Since our original studies, there has been a turnover in households, with 11.2% of our cases (N=77) from our original sample of 685 households having left over six years, with no one replacing them. Various reasons for exit were recorded. In rank order these were: death, moving to live in town, moving to other communal areas, moving to South Africa, abandonment and moving to a resettlement area. Ageing communal area populations are not necessarily being replaced on death, as the younger generation does not take up the homestead or plot, and the land remains abandoned. Due to old age, some parents, especially if one has passed on, will go and live with children in town or the new resettlements. Younger inhabitants may also abandon plots too, finding better alternatives, for example with work in South Africa or in town, or through the allocation of a resettlement plot. The highest rate of exit was seen in Gutu West, followed by Chivi, Gutu North and Mwenezi. In Mwenezi, some maintain two homes and fields in the communal and resettlement areas, which is reflected in a lower exit rate.
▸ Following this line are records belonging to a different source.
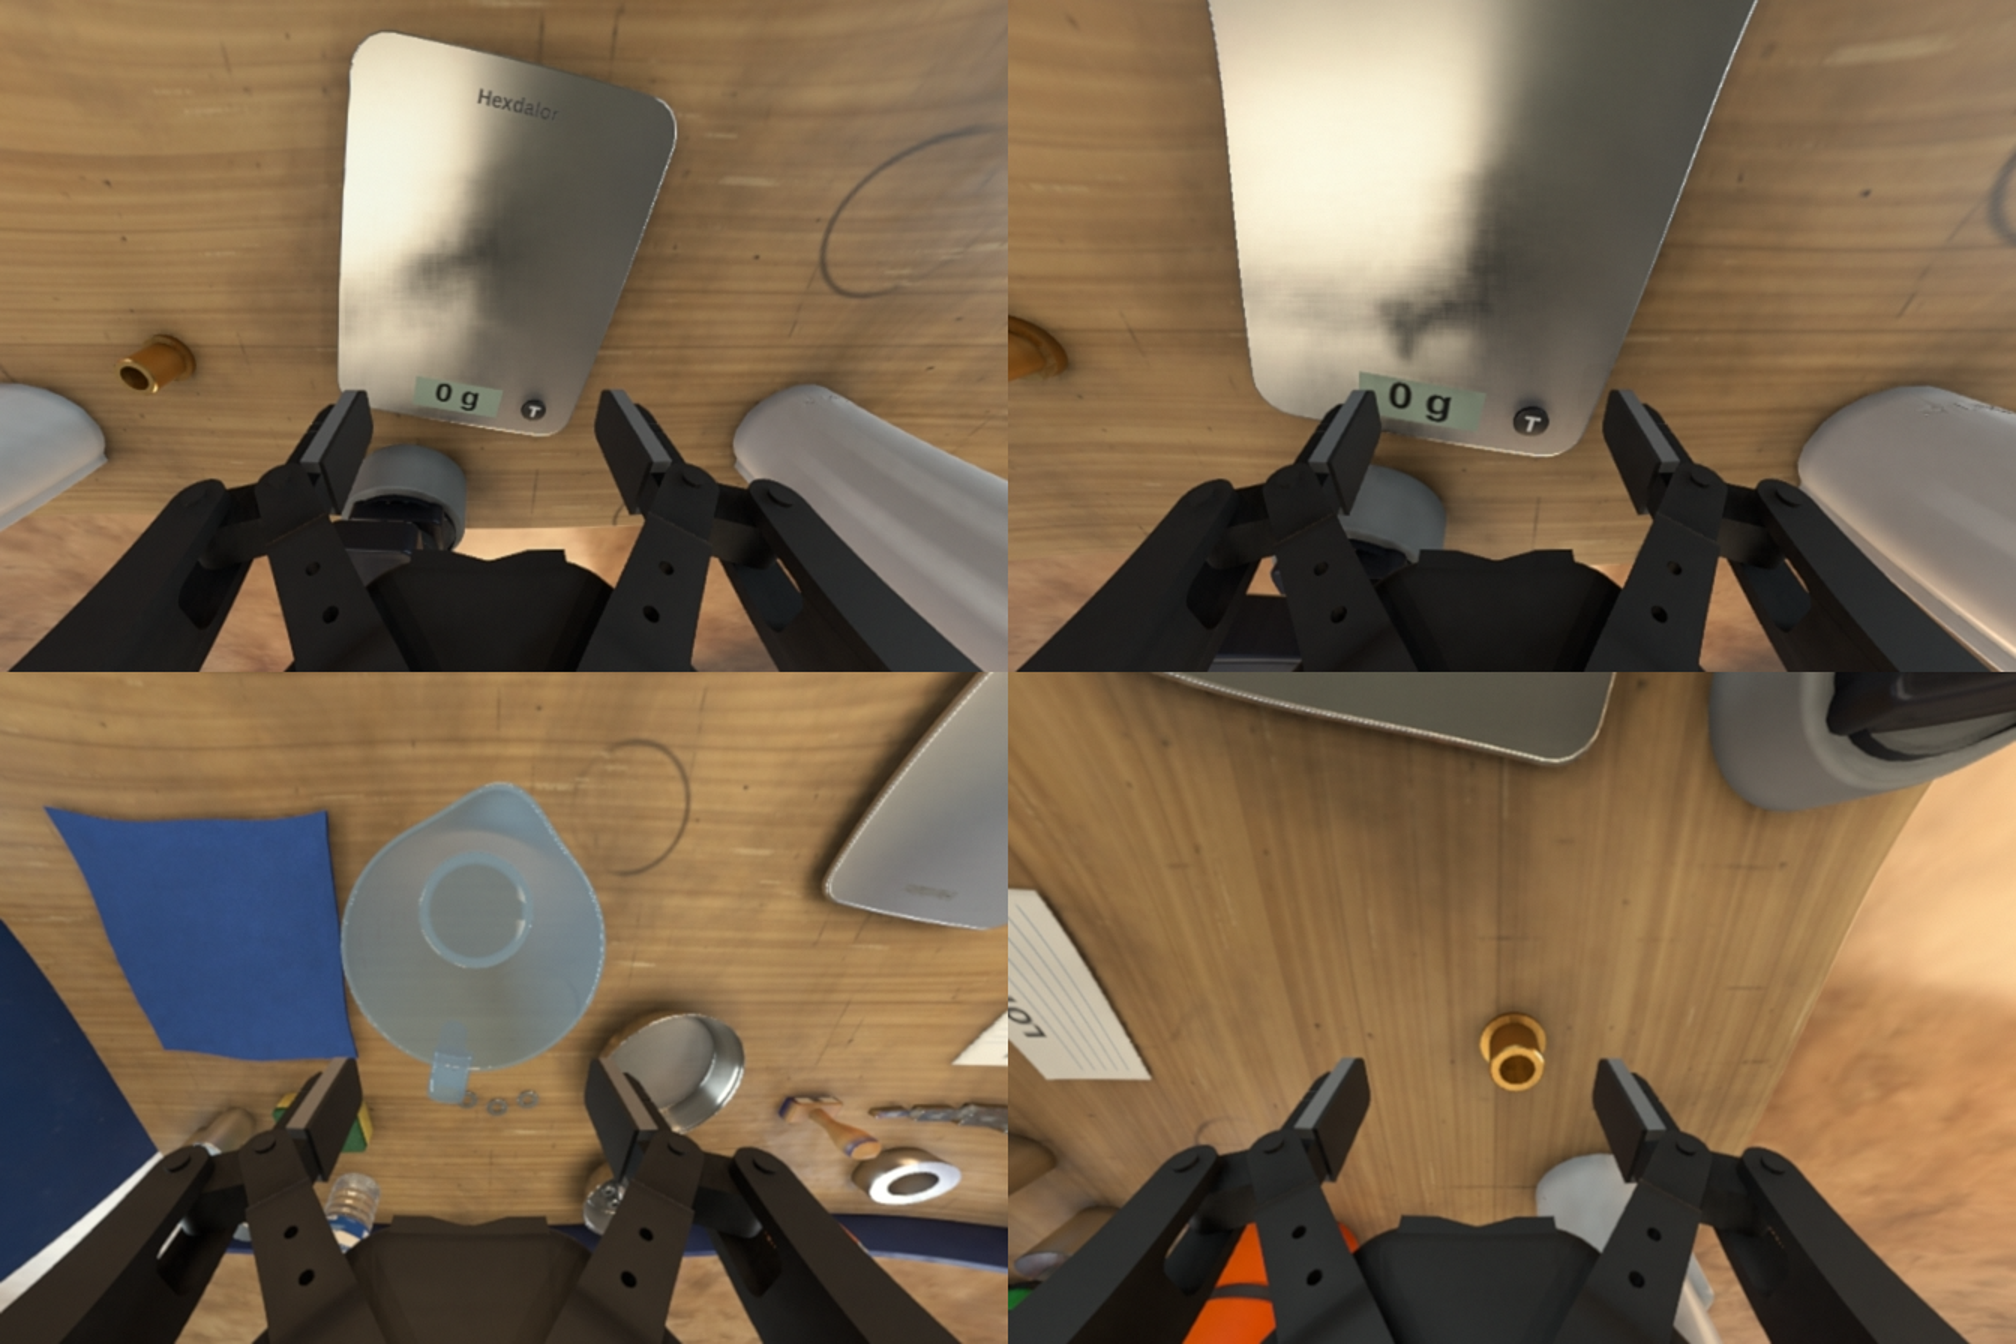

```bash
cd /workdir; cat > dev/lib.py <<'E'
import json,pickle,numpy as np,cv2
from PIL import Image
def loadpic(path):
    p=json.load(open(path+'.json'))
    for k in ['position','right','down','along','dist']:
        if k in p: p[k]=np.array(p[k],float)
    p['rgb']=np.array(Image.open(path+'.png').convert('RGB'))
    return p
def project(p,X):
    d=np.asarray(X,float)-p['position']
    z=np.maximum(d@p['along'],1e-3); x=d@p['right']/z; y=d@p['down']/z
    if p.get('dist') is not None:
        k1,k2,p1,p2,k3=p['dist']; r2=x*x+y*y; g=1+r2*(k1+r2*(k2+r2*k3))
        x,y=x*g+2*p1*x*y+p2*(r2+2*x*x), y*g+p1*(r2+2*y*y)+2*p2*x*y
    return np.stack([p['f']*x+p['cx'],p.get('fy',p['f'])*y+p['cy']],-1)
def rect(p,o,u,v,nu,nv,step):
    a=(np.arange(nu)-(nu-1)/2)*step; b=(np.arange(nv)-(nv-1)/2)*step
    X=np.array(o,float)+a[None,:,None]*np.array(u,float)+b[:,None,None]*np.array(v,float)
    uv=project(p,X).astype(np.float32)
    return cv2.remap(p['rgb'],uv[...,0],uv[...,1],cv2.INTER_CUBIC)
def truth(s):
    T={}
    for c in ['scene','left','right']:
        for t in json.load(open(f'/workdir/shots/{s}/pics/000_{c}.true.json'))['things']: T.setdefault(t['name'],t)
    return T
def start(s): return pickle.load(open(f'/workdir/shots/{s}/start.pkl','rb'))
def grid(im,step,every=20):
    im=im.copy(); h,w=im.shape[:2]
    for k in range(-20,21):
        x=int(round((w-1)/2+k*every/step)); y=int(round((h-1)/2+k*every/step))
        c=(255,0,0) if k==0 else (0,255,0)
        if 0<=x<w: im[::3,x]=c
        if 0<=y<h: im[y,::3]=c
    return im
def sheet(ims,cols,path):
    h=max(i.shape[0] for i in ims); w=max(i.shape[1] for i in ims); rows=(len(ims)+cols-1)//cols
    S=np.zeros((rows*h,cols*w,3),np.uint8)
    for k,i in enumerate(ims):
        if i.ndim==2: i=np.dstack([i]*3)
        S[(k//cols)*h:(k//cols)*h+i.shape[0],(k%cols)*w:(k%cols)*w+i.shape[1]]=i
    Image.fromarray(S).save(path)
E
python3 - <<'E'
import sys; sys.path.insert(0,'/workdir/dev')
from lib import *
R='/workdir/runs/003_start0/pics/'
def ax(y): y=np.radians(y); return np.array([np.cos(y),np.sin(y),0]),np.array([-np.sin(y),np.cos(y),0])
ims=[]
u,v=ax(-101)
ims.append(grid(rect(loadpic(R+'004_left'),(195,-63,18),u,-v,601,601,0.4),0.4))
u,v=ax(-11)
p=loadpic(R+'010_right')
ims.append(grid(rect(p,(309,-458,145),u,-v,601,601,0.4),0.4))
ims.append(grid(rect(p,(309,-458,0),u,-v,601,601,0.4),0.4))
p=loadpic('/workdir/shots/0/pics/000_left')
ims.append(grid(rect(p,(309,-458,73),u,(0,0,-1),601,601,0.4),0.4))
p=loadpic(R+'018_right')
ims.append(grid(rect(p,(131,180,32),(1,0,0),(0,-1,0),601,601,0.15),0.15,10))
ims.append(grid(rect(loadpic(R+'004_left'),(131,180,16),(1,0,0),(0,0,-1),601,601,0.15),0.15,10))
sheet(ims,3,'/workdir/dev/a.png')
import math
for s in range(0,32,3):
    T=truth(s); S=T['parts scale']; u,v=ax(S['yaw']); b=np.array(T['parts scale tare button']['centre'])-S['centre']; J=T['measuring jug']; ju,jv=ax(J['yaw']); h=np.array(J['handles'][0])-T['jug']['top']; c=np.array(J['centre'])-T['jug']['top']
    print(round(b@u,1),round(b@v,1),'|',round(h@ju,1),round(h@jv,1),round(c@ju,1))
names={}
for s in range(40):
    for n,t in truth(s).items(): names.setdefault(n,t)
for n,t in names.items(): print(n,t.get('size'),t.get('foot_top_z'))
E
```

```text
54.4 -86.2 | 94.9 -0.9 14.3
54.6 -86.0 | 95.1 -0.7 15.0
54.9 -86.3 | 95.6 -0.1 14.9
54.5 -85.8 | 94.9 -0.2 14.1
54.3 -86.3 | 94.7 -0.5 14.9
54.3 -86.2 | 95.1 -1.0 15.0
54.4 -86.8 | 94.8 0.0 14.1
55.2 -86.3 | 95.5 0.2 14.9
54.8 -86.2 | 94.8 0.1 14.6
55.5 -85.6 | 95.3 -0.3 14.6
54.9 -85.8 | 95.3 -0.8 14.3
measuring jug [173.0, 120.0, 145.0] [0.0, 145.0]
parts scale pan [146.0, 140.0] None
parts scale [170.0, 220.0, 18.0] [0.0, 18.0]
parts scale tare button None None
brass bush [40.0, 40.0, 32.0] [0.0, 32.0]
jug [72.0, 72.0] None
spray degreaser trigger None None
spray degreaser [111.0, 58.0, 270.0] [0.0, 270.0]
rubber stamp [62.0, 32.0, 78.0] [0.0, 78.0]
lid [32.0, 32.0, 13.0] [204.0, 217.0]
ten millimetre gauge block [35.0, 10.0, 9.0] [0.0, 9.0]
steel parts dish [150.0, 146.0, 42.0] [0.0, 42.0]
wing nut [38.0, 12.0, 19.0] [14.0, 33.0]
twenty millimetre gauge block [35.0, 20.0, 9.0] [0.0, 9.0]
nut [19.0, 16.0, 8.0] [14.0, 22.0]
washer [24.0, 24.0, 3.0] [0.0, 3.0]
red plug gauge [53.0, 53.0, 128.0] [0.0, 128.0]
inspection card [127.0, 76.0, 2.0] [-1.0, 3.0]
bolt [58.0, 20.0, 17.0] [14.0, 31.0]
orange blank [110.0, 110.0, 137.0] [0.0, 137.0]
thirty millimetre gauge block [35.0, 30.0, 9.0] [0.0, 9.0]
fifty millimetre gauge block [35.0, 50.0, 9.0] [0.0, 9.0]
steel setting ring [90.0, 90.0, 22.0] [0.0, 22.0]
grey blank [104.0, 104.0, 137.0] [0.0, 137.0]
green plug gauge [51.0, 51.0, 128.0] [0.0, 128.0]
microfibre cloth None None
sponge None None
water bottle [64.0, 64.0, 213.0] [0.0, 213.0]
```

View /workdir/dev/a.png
For those remaining, the data show a pattern evident in many communal areas. Household heads have a mix of ages, with an average in the mid-late 40s. Quite a few household heads have passed on since we last visited in 2011-12; although some farms have been abandoned, others have been replaced by younger people through inheritance or reallocation. 23-36% of the households are recorded as female-headed, where husbands have died or are absent for long periods. Outside Gutu North, where land is especially constrained, 43-48% of women, either because they are in charge or through the marriage contract, have access to their own land.

As is the case throughout Zimbabwe, and especially for those who benefited from the post-1980 educational provision, schooling is on average quite advanced, more so in the mission influenced areas such as Gutu, where 32-37% of household heads attended secondary school. Master Farmer certificates are indicators or engagement with agricultural extension training provided by the state, particularly in the past, and 13-27% of households have a certificate, with more in the higher potential Gutu areas. As discussed in a later blog in this series, engagement with projects – by NGOs or donors or the state – is patchy, with intensive activity in some areas, but almost complete absence elsewhere. These data show that external interventions overall are limited, and very few people indeed benefited from the Presidential inputs scheme or ‘command agriculture’ in this period.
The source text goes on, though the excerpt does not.